Ukraińskie statki zniknęły z portu
W poniedziałek 21 marca agencja Ukrinform podała, że według słów szefa władz obwodu zaporoskiego, Ołeksandra Starucha, z portu w Berdiańsku zniknęło pięć ukraińskich statków, załadowanych zbożem. Świadkowie twierdzą, że za zniknięcie odpowiadają rosyjskie holowniki.
Statki miały zniknąć z portu nad Morzem Azowskim już kilka dni temu. Niektóre były całkowicie załadowane, inne częściowo. Łącznie znajdowało się na nich kilkadziesiąt tysięcy ton zboża z Ukrainy.
Wojna na morzu
Zbrojny konflikt między Ukrainą a Rosją toczy się na wodzie od samego początku. Do historii przeszła obrona Wyspy Węży, zaatakowanej przez rosyjski okręt podwodny. Obecnie jednak w portach nie toczą się bezpośrednie walki. Rosyjskie okręty blokują ukraińskie porty, chcąc w ten sposób odciąć Ukrainie jedną z dróg handlowych i wywołać kryzys humanitarny.
Ukrinform podał informację o tym, że przez blokadę ukraińskiego wybrzeża Rosja utrudnia dostawy niezbędnych towarów do Ukrainy. Dodatkowo rosyjska marynarka wojenna przeprowadza ataki rakietowe, a posuwające się od strony Krymu wojska usiłują ominąć Nikołajew i dostać się do Odessy.
Blokady w ukraińskich portach
Przez zablokowanie portów w Ukrainie cierpią nie tylko mieszkańcy tego kraju, ale także marynarze, którzy 24 lutego znaleźli się w ukraińskich portach. Jak podaje Ukrinform, rosyjskie okręty zablokowały około 100 statków z zagraniczną rejestracją. Z Ukrainy nie mogło wyjechać blisko 650 marynarzy z różnych krajów.
Doradca ministra spraw wewnętrznych Ukrainy Anton Heraszczenko poinformował, że kilka zagranicznych statków, które próbowały opuścić port w Odessie, zostało zatopionych przez rosyjską marynarkę.
Handel morski dla Rosji jest utrudniony
W odpowiedzi na agresję Rosji na Ukrainę, cały świat nakłada kolejne sankcje. W efekcie kraj ten jest izolowany również na morzach, co utrudnia agresorowi handel. Choć oficjalnie większość krajów nie bojkotuje statków rosyjskich, w rzeczywistości zamknięto dla nich między innymi cieśniny Bosfor i Dardanele, częściowo kanał la Manche oraz liczne porty w Europie, USA i Kanadzie, w tym Elbląg. Są to oddolne decyzje poszczególnych państw, a nawet konkretnych portów.
Eksperci zgadzają się, że blokada wszystkich portów na zachodzie byłaby dużym ciosem dla Rosji.
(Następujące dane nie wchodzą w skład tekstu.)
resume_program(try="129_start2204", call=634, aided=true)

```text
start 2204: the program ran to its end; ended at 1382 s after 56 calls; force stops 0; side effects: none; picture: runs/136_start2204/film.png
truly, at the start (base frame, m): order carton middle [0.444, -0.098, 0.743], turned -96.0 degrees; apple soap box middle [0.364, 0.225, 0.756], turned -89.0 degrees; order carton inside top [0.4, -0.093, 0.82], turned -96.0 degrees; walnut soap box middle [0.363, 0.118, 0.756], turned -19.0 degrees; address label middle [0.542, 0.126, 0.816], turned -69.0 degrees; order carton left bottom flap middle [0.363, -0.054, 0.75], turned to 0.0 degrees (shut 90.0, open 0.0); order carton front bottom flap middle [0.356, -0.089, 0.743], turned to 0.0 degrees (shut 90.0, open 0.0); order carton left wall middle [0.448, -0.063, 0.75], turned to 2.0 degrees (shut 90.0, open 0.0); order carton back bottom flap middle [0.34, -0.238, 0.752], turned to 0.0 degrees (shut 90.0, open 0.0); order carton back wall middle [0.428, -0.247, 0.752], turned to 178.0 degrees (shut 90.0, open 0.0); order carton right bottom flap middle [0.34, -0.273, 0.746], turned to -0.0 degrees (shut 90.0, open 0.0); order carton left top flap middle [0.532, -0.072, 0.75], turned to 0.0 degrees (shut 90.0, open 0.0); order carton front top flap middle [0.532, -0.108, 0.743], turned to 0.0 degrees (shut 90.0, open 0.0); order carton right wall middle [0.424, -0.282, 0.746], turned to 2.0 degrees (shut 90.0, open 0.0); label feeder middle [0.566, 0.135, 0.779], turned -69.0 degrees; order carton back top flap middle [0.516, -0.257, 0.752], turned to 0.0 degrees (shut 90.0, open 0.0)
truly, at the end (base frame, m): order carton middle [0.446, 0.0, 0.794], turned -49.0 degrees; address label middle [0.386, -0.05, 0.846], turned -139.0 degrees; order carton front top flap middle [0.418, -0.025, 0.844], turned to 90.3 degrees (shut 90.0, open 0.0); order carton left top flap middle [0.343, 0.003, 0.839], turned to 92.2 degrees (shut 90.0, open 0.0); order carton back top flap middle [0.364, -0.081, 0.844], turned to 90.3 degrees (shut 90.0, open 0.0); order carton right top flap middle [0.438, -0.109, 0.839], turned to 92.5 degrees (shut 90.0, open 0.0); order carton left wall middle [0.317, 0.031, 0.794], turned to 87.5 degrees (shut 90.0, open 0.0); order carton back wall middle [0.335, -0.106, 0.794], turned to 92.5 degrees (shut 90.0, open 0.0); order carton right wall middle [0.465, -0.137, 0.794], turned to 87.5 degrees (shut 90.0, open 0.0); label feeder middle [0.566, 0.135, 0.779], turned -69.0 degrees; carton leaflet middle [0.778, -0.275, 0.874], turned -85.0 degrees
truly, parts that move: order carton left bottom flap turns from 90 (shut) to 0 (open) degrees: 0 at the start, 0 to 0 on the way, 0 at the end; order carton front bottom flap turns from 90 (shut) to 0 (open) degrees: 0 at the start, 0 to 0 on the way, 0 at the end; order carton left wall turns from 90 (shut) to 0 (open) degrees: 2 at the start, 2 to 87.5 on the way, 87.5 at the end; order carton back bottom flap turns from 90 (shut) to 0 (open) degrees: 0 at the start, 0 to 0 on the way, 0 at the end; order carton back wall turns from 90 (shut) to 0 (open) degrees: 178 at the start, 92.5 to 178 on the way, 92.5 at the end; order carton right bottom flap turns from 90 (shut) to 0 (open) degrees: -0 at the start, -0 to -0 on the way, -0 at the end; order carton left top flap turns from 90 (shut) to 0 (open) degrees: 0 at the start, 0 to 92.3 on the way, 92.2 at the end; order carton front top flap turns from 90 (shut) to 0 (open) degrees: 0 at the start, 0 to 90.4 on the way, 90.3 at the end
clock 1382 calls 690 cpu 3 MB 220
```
Jednak w tej sytuacji państwa poniosłyby koszty, które wynikają z odcięcia się od kolejnych źródeł dostaw. Dlatego, póki co, jednoznacznej decyzji na szczeblu europejskim nie podjęto.
Prezydent Ukrainy Wołodymr Zełenski apeluje, by cały świat zamknął swoje porty dla rosyjskich statków.
- Niech statki handlowe z Rosji idą tam, gdzie rosyjski okręt wojenny - skomentował nagraniu z 19 marca, nawiązując do obrony Wyspy Węży w pierwszych dniach wojny.